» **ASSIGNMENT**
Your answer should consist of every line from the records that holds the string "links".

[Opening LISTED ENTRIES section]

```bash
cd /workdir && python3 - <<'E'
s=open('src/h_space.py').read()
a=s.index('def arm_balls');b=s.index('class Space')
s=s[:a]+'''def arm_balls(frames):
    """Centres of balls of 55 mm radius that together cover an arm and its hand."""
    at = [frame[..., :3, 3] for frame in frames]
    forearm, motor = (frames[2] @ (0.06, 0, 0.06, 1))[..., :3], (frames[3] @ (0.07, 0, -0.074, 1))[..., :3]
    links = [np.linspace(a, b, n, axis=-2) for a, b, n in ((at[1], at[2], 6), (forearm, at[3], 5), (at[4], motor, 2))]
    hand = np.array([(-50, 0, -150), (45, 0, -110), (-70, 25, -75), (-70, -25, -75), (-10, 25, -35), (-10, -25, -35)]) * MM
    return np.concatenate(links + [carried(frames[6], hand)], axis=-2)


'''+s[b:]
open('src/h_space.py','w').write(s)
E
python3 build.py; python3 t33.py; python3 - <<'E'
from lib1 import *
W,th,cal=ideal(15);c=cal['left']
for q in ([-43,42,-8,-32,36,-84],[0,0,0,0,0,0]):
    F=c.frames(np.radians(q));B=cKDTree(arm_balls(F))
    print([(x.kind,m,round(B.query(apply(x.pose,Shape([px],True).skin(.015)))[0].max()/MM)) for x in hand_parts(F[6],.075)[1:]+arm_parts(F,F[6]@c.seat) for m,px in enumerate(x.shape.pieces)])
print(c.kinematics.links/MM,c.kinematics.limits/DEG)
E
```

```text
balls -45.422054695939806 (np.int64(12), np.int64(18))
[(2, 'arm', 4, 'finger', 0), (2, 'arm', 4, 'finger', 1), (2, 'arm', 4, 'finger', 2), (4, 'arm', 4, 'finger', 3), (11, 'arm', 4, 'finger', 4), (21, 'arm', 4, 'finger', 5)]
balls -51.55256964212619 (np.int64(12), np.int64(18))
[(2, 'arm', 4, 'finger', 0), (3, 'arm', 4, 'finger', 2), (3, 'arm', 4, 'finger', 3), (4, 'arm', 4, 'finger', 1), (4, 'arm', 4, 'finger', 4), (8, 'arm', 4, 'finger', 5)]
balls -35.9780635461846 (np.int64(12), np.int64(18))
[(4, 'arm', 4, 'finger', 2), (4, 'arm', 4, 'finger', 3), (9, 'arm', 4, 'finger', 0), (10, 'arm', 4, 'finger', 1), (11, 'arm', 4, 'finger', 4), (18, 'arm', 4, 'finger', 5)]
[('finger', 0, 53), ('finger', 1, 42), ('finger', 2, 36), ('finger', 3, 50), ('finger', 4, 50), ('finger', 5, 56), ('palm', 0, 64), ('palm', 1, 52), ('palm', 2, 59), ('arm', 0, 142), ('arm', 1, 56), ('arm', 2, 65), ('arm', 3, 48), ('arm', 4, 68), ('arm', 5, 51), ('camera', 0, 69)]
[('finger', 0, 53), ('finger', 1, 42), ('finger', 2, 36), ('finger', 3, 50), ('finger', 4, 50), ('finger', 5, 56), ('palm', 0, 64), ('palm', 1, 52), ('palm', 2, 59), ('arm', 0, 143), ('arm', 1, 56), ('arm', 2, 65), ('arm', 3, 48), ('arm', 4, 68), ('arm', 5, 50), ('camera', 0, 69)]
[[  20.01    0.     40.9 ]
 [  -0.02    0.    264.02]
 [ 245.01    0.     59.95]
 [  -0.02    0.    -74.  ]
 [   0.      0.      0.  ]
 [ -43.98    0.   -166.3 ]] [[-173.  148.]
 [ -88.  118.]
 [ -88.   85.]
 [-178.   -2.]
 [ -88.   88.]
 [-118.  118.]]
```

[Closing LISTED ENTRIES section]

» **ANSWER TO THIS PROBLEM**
    links = [np.linspace(a, b, n, axis=-2) for a, b, n in ((at[1], at[2], 6), (forearm, at[3], 5), (at[4], motor, 2))]
    return np.concatenate(links + [carried(frames[6], hand)], axis=-2)
print(c.kinematics.links/MM,c.kinematics.limits/DEG)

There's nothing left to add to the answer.